На крыльце сидели Сова и незнакомый Амариллис орк - высокий, молодой и красивый, с такими же, как у Совы, желтыми глазами. Он окликнул кого-то и из сада - со стороны, противоположной Амариллис, - вышла юная женщина, светловолосая, невысокая, одетая в просторное легкое платье, не скрывающее ее беременности. «Так это же Глитнир с женой!» - подумала танцовщица. - «Придется Сове двое родов принимать... Странно, а мне она не сказала, что ее сын человеческую дочь взял в жены. Наверно, Глитнир ее саму удивить хотел. Надо же... прямо как мои прадед с прабабкой...» Она еще хотела подумать о том, как хорошо и правильно, когда в такое время рядом с тобой тот, кто не испугается твоей боли, но не успела.

Внезапно неспешно идущая женщина как-то резко вздрогнула, будто ее кто толкнул, остановилась - и Амариллис поняла, что из горла у нее торчит стрела, серебристо-серая, эльфья. Женщина не издала ни звука, медленно, подогнув колени, опустилась на землю и замерла. Еле-еле, на пороге слуха Амариллис различила шелестящий свист, повернула голову в сторону дома - Глитнир, не успевший отбежать от крыльца больше трех шагов, лежал, уткнувшись головой в выброшенные вперед руки, и его спина была украшена тремя такими же стрелами. Они же опрокинули Сову на ступени крыльца, расцветив ее льняное платье багровыми пятнами по нагрудной вышивке. Еще два коротких вскрика со стороны конюшни. И тут Амариллис начала различать вокруг себя фигуры эльфов.
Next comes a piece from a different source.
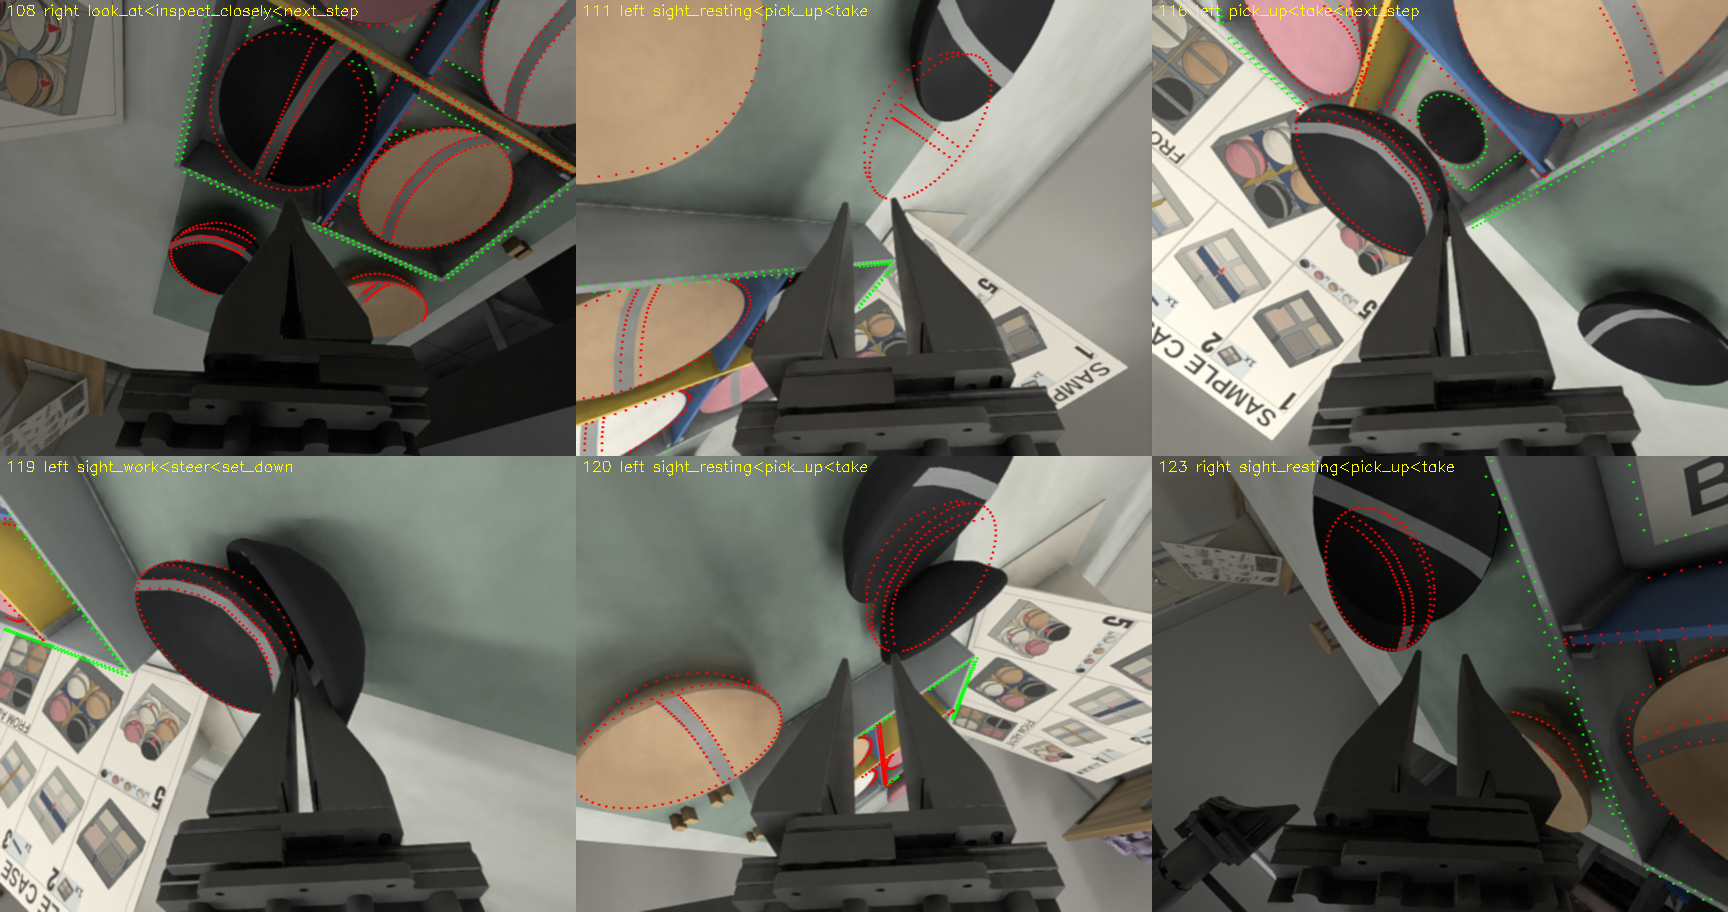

Она видела их совсем рядом, и поодаль, и даже слышала их дыхание, отдающее ландышевой горечью. И снова видела стрелы, летящие к дому Сыча, горящие стрелы, впивающиеся в крышу, стены, влетающие в распахнутые окна. Эльфов немного, не более полутора десятков, но Амариллис они показались целой армией. Она прижалась к стволу яблони, скользя по нему, разрывая рукав платья и в кровь царапая плечо, в тщетной надежде укрыться от их цепких, всевидящих взоров, обхватила ладонями живот... У Амариллис не получилось испугаться; она оглядывалась, как затравленный зверь, не видя спасения - и не понимая, не постигая, как такое возможно, что же такое случилось с миром, что те, кого считали воплощенным достоинством и честью, убивают подло и хладнокровно. Она готова была распластаться потрошеной рыбой, слиться с землей, прорасти травой, лишь бы ускользнуть от этих безжалостных охотничьих глаз и серебристо-серых стрел. Запах гари, едкий, отчаянный, горестный запах гари обжигал ее лицо, заставляя стонать и - в конце концов - раскашляться...

 

...Амариллис проснулась от кашля. Она уняла его, хлебнув молока, и попыталась перевести дыхание, успокоить бешено стучащее сердце. Только сон, говорила себе она. Только сон. Но сама же возражала - здесь не бывает просто и только снов. И гарью в лесу обычно не пахнет. Да и откуда бы взяться на ее рукаве прорехе, будто острым сучком оставленной - ведь когда она засыпала, рукав целехонек был. И рваной царапины на плече тоже не было... Острые, холодные зубы страха вонзились в затылок Амариллис. Надо прятаться, бежать - но куда? И с какими силами? Девушка на минуту замирает, прижав пальцы к вискам, сжавшись комочком на дне моховой ямы... потом открывает глаза, встает, аккуратно одевает плащ, поправляет завязки мягких кожаных туфель и быстро выбирается наверх. В ее лице нет более страха и неуверенности; она знает, что ей делать и куда идти. Амариллис кланяется и спешит к лесу. Помедлив на опушке не более полминуты, она сворачивает в сторону Медвежьей Домушки. Идет она быстро, словно знает дорогу - или идет за кем-то, кто ведет ее, уверенно и спокойно.